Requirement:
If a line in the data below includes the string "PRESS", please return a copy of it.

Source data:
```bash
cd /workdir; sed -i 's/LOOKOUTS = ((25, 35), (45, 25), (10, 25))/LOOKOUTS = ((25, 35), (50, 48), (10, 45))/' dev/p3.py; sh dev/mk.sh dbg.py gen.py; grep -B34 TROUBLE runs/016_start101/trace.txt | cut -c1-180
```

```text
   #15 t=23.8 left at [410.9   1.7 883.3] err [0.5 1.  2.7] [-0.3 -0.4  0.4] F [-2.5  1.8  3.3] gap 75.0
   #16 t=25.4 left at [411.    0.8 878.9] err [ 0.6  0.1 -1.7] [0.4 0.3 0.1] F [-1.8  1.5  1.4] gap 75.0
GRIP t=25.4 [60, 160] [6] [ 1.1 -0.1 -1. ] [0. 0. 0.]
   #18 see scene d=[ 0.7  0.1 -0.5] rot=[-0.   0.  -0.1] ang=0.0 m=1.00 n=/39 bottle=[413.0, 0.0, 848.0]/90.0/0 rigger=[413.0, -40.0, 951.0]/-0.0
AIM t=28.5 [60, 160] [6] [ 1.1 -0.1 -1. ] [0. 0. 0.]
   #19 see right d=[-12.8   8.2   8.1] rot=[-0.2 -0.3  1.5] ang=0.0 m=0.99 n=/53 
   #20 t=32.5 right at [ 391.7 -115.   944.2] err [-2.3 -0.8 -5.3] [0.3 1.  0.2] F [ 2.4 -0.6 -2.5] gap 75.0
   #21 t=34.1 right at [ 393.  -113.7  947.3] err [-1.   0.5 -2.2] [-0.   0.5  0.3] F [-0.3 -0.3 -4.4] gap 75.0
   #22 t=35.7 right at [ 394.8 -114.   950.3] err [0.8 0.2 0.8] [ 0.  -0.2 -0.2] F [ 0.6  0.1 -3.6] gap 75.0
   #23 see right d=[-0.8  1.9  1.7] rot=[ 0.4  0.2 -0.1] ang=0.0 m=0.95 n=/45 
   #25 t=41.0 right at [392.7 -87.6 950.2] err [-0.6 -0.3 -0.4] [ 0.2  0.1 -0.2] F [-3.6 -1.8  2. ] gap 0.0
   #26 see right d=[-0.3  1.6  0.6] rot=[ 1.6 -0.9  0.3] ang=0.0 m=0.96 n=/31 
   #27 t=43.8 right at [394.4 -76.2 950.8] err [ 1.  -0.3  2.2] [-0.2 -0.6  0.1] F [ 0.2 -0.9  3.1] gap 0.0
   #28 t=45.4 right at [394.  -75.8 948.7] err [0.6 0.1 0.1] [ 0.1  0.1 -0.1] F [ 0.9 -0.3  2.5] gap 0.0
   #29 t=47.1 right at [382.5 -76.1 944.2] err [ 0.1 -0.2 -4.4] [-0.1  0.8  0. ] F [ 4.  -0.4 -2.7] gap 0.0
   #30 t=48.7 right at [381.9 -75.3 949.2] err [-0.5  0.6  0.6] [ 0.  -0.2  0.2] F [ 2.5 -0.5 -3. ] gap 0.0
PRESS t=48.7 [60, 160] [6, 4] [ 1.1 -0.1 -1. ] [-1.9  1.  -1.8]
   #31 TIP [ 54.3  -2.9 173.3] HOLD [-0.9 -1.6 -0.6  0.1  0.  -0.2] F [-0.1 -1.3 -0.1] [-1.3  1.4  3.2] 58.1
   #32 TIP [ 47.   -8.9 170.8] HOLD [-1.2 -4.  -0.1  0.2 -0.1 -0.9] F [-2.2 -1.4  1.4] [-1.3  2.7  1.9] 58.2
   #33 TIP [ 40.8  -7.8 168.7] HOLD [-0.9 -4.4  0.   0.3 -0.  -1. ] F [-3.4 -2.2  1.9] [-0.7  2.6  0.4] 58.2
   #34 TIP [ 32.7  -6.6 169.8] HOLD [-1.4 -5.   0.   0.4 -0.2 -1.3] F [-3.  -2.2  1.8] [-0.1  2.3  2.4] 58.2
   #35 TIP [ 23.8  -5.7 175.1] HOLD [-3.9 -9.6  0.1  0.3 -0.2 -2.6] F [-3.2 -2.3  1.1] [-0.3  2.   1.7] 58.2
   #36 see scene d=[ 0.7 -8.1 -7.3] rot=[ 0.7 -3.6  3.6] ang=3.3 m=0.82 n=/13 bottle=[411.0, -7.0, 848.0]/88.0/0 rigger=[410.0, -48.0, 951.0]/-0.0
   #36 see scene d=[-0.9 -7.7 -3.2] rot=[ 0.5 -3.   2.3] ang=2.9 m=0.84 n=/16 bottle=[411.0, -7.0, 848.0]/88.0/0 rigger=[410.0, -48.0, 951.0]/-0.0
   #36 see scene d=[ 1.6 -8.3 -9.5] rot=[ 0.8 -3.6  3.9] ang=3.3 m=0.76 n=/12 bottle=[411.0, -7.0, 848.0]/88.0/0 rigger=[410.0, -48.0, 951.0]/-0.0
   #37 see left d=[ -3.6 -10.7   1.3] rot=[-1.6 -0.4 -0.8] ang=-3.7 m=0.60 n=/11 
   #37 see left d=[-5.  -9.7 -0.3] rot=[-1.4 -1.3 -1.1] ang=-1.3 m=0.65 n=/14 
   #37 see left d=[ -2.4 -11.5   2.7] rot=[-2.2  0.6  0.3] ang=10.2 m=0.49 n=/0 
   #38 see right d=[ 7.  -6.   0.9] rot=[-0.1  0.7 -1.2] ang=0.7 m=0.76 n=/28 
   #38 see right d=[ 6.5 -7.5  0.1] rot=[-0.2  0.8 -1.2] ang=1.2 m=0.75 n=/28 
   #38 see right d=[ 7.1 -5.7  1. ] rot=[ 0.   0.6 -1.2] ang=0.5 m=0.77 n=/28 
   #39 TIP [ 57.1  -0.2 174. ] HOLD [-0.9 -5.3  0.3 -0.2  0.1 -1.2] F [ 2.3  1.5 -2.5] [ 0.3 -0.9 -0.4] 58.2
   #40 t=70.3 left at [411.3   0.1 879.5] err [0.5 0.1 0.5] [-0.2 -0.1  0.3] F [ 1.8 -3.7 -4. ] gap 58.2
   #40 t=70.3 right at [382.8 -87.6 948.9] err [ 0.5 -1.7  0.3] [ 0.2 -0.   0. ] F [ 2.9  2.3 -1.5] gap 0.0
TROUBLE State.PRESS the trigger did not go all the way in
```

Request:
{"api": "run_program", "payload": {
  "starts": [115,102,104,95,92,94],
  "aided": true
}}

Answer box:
PRESS t=48.7 [60, 160] [6, 4] [ 1.1 -0.1 -1. ] [-1.9  1.  -1.8]
TROUBLE State.PRESS the trigger did not go all the way in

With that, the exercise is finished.